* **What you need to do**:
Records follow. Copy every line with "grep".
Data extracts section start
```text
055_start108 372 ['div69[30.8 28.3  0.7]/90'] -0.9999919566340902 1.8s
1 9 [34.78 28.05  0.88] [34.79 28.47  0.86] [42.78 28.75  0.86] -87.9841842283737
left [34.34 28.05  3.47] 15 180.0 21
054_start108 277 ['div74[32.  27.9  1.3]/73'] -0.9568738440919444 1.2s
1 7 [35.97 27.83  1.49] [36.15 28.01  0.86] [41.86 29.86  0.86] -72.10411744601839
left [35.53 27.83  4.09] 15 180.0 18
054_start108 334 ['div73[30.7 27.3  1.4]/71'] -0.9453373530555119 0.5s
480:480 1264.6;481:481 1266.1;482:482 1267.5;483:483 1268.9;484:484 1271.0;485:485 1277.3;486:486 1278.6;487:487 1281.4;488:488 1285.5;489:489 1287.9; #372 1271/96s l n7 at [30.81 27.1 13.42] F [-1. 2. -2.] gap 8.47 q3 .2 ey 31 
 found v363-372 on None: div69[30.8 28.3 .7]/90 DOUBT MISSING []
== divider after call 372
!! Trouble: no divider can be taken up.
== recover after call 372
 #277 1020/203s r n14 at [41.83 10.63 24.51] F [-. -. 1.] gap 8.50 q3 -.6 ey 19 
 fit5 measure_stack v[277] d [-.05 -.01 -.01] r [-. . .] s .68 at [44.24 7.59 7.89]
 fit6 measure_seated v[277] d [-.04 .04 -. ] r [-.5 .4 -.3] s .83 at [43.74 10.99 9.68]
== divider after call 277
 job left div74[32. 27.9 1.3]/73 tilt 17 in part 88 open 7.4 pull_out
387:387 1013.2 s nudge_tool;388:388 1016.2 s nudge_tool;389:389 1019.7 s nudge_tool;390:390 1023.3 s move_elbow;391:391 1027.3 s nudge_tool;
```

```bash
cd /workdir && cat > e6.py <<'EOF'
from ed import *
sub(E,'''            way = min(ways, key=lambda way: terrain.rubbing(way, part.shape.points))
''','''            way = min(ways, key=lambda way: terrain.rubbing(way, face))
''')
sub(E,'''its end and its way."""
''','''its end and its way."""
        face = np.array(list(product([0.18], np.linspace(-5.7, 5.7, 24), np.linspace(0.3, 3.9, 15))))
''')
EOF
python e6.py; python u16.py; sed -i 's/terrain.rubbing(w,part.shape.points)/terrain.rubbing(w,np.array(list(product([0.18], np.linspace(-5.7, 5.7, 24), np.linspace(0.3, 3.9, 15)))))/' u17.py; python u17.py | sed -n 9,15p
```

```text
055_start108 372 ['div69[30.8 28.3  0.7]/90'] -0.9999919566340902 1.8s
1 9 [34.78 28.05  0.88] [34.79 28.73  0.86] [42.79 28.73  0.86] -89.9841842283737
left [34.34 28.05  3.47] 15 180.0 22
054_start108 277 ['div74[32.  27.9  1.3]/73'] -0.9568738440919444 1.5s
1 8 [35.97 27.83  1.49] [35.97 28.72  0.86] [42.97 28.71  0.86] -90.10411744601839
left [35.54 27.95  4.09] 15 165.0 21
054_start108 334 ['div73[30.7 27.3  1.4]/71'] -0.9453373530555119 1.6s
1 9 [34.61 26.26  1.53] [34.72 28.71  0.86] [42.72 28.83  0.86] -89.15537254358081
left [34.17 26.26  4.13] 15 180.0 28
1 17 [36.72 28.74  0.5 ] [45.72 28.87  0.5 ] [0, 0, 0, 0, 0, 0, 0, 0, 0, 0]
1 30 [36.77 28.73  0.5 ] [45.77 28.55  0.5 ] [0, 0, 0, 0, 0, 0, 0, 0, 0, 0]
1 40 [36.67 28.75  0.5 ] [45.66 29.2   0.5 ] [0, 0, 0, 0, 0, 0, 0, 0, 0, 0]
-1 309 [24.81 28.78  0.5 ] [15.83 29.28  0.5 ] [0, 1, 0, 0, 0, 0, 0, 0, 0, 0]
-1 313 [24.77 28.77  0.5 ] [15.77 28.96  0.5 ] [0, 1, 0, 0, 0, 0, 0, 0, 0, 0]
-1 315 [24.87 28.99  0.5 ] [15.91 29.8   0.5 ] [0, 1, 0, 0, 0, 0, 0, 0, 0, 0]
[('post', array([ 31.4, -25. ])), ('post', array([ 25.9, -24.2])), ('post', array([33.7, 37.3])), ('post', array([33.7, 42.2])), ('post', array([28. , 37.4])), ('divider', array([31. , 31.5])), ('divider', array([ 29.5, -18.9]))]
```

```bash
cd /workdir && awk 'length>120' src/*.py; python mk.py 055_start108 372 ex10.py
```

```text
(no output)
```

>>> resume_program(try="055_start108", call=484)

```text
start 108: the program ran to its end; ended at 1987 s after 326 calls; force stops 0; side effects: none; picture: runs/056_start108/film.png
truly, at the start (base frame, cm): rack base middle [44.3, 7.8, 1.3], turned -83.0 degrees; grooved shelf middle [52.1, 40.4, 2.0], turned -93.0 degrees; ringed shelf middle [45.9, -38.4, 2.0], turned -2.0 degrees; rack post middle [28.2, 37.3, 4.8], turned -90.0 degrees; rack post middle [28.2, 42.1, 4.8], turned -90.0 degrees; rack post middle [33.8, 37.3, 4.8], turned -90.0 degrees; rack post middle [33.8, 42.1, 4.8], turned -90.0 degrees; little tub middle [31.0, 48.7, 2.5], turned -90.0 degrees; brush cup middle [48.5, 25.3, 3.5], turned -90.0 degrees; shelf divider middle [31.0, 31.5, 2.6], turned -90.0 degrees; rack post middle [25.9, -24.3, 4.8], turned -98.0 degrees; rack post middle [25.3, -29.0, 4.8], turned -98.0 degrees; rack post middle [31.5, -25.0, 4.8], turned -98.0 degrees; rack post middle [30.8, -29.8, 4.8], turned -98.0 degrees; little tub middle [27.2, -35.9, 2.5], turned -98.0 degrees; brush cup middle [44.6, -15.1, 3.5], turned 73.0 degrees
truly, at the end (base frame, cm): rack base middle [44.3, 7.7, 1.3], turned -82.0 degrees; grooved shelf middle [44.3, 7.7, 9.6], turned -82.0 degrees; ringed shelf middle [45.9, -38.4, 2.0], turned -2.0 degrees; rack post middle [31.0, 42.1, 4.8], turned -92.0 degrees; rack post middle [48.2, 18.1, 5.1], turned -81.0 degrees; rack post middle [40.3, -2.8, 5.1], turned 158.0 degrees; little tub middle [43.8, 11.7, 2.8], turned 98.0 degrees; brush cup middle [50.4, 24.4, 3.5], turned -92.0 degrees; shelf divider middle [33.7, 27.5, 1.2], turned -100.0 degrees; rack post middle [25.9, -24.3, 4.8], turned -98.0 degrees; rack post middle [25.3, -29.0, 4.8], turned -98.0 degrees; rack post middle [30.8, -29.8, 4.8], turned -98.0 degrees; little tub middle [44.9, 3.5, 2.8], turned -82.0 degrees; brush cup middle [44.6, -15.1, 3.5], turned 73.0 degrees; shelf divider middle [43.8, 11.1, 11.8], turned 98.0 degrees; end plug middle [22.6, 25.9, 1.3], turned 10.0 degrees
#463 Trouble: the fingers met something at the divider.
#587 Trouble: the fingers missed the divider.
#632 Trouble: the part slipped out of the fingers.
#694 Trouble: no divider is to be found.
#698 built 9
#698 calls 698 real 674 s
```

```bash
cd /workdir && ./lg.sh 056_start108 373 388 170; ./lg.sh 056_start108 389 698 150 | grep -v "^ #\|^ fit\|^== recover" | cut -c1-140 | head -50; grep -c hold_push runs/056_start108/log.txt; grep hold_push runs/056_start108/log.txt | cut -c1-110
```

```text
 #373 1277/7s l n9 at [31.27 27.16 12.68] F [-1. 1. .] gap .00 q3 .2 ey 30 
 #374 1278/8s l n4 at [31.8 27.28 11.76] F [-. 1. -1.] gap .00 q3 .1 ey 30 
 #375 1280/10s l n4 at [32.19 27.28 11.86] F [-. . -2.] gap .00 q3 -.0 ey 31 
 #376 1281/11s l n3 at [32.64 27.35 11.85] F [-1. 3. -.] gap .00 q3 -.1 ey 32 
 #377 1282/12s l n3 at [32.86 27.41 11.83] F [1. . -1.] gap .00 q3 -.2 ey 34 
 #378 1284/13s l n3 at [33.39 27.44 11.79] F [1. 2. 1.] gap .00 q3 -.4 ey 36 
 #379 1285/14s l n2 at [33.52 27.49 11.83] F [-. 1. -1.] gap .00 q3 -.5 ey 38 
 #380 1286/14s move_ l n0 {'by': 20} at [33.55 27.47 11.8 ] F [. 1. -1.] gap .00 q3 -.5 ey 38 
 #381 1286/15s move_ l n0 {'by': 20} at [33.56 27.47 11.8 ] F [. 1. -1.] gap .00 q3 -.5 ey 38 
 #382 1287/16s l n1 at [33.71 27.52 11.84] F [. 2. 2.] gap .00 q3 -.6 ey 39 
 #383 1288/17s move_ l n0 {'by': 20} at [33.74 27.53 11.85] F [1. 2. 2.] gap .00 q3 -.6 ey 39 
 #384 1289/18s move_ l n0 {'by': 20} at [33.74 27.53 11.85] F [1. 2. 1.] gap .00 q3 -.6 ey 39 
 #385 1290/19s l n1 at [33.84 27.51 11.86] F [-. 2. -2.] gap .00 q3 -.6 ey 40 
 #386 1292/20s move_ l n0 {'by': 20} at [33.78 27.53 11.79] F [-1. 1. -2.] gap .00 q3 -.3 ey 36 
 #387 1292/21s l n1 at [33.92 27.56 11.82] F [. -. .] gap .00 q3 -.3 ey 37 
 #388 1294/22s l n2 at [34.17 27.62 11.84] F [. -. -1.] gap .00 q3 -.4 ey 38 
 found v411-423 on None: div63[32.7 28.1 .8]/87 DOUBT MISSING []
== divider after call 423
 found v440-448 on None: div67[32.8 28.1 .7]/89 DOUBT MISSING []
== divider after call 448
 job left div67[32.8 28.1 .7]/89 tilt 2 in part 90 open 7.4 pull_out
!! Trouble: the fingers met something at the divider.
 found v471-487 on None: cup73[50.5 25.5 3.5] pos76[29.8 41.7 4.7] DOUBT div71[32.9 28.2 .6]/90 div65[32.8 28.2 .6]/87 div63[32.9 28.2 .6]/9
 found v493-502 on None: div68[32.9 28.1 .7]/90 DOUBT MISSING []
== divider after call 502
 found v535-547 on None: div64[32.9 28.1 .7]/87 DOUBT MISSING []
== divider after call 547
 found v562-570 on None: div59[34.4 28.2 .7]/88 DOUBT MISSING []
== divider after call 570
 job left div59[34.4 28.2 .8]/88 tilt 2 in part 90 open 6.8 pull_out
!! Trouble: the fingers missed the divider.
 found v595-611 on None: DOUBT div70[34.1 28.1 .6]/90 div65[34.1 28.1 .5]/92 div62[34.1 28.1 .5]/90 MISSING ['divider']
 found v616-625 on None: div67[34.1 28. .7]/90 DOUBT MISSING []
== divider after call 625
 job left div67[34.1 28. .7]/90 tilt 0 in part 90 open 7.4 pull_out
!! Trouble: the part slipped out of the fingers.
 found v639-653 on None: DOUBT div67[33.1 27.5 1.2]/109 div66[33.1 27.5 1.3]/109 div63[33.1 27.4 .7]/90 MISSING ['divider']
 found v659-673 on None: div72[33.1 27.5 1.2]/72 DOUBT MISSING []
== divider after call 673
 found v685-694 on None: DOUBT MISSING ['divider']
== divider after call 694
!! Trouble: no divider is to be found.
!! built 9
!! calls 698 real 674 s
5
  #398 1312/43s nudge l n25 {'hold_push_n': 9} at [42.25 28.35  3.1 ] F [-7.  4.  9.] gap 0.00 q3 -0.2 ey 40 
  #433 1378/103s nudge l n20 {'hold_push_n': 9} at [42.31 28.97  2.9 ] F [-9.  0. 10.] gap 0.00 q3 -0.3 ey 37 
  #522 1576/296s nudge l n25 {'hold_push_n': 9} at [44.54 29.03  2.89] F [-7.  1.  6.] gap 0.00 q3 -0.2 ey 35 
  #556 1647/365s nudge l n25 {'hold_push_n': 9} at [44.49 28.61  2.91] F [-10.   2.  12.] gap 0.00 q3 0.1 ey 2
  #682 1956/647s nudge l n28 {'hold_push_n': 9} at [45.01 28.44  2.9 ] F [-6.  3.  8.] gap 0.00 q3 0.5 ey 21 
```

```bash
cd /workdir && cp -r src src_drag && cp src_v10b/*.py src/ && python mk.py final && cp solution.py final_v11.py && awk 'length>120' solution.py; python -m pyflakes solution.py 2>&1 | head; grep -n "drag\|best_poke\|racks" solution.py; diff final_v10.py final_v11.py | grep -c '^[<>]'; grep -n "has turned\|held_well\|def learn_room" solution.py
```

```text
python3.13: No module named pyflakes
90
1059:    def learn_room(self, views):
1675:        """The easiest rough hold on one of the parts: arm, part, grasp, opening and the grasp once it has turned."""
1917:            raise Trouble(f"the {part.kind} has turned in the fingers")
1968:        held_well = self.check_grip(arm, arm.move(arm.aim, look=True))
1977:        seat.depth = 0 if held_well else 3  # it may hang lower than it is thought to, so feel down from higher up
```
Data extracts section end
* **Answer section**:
cd /workdir && ./lg.sh 056_start108 373 388 170; ./lg.sh 056_start108 389 698 150 | grep -v "^ #\|^ fit\|^== recover" | cut -c1-140 | head -50; grep -c hold_push runs/056_start108/log.txt; grep hold_push runs/056_start108/log.txt | cut -c1-110
cd /workdir && cp -r src src_drag && cp src_v10b/*.py src/ && python mk.py final && cp solution.py final_v11.py && awk 'length>120' solution.py; python -m pyflakes solution.py 2>&1 | head; grep -n "drag\|best_poke\|racks" solution.py; diff final_v10.py final_v11.py | grep -c '^[<>]'; grep -n "has turned\|held_well\|def learn_room" solution.py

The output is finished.